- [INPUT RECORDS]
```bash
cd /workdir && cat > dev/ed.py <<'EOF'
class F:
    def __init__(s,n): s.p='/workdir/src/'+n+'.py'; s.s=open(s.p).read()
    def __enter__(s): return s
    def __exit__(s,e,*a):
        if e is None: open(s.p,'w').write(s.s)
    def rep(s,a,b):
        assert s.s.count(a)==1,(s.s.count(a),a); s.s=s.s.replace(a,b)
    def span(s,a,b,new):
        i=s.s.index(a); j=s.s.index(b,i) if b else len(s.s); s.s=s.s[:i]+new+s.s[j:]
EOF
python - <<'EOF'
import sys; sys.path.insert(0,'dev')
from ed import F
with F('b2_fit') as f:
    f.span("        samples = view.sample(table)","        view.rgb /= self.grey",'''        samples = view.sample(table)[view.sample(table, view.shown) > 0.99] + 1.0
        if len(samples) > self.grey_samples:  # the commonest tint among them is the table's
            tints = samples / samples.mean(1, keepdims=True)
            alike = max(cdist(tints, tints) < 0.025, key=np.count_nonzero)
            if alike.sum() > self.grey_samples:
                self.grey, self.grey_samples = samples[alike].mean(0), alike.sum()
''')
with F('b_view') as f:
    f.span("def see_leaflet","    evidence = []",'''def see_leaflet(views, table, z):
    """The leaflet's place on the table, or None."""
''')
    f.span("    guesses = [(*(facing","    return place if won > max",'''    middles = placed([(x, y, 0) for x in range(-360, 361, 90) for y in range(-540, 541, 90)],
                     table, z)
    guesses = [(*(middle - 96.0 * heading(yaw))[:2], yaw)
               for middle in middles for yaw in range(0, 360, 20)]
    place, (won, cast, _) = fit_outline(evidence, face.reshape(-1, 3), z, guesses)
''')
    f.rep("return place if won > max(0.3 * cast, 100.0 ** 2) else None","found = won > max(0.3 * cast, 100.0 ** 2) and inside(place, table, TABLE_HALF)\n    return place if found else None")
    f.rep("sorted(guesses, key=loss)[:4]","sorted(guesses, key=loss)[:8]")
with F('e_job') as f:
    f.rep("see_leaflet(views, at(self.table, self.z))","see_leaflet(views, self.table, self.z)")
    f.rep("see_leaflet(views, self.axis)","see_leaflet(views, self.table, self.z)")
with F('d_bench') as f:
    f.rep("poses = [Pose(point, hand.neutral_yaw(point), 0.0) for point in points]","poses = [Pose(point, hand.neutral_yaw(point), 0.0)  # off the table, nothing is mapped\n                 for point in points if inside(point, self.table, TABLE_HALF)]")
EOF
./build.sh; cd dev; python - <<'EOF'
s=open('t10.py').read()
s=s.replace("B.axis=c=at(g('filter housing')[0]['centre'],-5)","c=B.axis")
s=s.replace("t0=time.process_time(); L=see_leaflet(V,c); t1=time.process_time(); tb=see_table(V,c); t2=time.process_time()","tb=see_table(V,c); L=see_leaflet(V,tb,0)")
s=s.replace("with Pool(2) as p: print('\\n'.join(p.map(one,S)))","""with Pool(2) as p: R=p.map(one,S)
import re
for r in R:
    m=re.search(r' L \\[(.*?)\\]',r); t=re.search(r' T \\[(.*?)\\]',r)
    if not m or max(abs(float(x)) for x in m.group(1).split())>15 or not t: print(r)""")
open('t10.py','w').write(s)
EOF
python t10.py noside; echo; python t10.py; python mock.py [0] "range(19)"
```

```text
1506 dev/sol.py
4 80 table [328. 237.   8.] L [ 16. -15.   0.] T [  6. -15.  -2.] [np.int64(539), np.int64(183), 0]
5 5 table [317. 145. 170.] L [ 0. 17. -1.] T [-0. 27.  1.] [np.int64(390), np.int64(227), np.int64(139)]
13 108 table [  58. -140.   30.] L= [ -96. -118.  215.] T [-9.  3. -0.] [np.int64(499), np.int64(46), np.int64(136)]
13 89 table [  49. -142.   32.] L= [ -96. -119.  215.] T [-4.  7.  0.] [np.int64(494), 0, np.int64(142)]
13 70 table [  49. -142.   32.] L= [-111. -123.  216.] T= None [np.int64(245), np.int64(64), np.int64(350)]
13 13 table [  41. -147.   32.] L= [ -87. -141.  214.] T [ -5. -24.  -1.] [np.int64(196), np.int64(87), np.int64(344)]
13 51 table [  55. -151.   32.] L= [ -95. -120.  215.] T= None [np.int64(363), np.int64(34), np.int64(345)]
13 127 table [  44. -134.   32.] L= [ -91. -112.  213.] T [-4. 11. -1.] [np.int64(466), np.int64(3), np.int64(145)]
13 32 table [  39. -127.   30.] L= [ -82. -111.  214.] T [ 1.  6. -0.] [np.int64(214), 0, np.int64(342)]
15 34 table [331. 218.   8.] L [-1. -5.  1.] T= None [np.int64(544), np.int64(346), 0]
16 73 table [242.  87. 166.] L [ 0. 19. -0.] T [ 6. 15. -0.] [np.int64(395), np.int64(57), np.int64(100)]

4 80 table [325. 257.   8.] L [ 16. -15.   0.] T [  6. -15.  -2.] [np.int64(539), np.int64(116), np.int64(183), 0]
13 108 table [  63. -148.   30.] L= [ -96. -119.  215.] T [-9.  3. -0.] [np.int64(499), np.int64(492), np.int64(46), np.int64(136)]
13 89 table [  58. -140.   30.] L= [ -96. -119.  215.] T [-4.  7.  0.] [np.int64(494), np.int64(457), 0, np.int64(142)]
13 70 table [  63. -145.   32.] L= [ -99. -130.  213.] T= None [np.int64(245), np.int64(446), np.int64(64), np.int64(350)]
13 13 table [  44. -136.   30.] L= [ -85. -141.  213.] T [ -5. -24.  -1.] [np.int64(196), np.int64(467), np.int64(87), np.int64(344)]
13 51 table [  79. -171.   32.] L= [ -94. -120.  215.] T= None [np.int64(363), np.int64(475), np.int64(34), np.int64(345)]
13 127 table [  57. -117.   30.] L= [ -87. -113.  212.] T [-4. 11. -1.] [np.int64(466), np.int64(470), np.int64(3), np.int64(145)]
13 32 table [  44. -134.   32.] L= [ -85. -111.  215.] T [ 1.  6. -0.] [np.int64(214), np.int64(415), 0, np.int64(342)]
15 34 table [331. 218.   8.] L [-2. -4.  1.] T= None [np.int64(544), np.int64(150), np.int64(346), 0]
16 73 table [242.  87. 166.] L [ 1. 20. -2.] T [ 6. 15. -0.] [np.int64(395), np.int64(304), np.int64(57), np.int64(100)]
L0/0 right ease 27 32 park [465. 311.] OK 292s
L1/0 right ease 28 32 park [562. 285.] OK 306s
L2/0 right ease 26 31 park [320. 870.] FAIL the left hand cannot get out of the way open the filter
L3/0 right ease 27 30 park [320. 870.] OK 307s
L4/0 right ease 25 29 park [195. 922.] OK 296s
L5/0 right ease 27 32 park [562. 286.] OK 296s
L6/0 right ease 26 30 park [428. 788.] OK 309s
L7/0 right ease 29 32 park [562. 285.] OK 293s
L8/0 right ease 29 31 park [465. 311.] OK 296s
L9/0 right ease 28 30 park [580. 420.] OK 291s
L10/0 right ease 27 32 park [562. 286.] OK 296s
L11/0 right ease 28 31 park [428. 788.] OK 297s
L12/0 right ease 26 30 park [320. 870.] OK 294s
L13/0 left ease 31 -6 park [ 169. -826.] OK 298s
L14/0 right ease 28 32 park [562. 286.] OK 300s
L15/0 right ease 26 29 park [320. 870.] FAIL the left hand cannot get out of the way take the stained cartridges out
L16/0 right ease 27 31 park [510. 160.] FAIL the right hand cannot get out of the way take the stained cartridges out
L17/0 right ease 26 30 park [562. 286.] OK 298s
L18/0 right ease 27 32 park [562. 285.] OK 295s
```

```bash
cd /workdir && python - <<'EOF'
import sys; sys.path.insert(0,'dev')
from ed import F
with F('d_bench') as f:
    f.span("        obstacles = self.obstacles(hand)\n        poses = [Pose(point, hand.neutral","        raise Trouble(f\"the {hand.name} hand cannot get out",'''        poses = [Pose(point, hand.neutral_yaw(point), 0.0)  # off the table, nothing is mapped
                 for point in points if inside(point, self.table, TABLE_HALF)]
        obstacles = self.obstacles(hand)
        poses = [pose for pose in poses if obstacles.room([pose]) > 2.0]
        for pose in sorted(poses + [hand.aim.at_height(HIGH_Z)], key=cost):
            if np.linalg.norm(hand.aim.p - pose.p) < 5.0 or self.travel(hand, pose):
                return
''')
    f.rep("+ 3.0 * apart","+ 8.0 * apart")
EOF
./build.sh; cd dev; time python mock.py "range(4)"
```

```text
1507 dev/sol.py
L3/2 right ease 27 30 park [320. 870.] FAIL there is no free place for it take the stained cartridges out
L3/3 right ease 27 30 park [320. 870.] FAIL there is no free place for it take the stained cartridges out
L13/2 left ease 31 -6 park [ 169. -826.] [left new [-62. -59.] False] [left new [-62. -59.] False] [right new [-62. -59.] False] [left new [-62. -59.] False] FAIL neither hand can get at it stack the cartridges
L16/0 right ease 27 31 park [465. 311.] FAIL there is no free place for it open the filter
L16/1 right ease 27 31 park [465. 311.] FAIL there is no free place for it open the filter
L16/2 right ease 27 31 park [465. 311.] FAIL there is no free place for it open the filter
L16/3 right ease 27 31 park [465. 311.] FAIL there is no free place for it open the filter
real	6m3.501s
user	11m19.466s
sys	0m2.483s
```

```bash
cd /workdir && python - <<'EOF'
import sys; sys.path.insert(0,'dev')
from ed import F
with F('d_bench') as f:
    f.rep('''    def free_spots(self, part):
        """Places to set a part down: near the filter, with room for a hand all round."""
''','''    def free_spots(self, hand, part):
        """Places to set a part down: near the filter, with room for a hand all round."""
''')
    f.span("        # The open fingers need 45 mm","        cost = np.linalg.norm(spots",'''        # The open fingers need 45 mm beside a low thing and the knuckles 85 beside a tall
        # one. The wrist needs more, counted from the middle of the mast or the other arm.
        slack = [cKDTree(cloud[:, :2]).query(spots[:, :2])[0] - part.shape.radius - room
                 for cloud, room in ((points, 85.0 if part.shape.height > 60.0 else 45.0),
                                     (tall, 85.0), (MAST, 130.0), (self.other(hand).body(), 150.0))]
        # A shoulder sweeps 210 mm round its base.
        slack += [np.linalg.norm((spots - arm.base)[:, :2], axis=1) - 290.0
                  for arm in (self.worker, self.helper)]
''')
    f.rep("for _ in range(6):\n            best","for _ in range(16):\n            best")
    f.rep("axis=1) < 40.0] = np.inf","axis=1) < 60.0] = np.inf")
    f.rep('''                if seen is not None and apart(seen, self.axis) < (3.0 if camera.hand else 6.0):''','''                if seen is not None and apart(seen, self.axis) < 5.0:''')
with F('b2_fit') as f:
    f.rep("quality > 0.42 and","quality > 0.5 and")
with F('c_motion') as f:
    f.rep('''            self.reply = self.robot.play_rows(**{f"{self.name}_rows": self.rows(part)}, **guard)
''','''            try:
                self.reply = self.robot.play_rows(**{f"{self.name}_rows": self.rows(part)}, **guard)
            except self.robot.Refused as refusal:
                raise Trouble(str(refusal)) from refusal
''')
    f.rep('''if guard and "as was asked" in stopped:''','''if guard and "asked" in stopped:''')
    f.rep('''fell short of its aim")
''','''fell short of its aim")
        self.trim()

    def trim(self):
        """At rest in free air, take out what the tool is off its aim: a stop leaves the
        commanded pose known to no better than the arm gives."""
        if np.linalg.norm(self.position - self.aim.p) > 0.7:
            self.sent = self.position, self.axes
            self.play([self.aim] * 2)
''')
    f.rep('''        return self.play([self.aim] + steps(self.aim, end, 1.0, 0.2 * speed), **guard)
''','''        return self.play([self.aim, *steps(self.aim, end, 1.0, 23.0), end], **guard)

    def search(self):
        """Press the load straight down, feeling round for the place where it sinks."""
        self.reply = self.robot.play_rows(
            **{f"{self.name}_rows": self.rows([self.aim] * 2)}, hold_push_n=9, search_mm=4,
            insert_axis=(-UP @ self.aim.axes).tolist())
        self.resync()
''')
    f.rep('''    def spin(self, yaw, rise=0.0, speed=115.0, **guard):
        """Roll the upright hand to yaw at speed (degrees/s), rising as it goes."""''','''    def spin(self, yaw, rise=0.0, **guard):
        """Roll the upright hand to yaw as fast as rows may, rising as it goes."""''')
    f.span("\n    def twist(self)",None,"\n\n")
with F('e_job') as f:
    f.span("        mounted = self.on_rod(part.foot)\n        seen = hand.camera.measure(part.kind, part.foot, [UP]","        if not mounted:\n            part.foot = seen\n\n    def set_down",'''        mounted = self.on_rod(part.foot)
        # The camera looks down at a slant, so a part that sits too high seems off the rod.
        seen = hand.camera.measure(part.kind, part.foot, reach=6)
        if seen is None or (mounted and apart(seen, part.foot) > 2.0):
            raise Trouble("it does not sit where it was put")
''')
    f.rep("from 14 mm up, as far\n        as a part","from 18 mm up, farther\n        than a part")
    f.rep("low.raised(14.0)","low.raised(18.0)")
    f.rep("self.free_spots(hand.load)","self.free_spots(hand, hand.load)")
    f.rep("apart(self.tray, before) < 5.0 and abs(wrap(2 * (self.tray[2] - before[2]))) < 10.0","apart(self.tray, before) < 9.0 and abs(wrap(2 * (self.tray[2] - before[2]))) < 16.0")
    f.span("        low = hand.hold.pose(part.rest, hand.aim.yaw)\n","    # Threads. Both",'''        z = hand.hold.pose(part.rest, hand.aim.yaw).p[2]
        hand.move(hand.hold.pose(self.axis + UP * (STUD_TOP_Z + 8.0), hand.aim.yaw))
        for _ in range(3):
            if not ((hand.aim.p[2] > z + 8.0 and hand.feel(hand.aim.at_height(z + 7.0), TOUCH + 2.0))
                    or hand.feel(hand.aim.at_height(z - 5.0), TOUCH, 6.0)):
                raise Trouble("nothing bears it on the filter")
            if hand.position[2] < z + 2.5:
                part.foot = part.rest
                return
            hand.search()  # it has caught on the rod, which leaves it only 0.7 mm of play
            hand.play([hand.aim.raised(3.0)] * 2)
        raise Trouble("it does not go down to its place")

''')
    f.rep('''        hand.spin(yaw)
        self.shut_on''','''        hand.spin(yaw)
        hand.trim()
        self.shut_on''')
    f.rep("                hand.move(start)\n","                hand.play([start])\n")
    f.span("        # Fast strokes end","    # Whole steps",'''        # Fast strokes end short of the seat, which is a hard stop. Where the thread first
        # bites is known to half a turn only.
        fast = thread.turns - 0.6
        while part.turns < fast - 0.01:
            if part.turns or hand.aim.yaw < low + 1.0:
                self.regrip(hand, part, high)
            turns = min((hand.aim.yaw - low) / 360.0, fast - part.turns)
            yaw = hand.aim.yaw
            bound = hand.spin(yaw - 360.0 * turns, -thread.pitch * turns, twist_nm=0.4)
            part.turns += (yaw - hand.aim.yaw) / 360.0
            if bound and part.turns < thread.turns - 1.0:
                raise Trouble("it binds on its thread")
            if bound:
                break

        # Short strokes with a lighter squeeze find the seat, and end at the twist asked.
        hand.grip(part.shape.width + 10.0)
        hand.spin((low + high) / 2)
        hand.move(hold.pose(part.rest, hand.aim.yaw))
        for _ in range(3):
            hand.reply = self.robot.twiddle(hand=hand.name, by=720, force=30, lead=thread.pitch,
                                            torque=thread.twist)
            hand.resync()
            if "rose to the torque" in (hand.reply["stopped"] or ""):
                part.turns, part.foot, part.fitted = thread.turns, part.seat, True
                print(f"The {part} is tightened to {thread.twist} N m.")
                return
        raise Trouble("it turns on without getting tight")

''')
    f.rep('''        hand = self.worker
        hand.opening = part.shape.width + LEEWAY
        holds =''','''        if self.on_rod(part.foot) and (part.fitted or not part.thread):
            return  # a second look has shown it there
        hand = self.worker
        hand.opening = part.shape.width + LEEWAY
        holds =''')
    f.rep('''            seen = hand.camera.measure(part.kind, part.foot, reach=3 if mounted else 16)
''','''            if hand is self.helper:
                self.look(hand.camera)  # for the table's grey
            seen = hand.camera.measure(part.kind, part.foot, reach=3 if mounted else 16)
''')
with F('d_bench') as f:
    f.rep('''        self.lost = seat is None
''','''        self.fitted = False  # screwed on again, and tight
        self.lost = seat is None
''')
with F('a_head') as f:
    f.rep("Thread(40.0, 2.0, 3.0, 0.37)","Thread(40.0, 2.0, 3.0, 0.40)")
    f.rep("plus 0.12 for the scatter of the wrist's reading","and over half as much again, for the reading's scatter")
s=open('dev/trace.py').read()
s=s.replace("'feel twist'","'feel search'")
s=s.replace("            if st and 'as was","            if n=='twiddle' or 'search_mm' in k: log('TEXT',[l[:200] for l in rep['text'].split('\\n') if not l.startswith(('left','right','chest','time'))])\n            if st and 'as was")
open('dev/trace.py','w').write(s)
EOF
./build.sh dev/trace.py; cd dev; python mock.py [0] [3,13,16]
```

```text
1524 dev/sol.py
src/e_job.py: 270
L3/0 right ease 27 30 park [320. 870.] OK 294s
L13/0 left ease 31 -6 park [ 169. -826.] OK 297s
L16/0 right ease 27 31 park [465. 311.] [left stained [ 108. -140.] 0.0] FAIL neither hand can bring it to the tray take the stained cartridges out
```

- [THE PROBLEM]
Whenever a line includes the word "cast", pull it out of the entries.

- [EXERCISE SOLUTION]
    place, (won, cast, _) = fit_outline(evidence, face.reshape(-1, 3), z, guesses)
    f.rep("return place if won > max(0.3 * cast, 100.0 ** 2) else None","found = won > max(0.3 * cast, 100.0 ** 2) and inside(place, table, TABLE_HALF)\n    return place if found else None")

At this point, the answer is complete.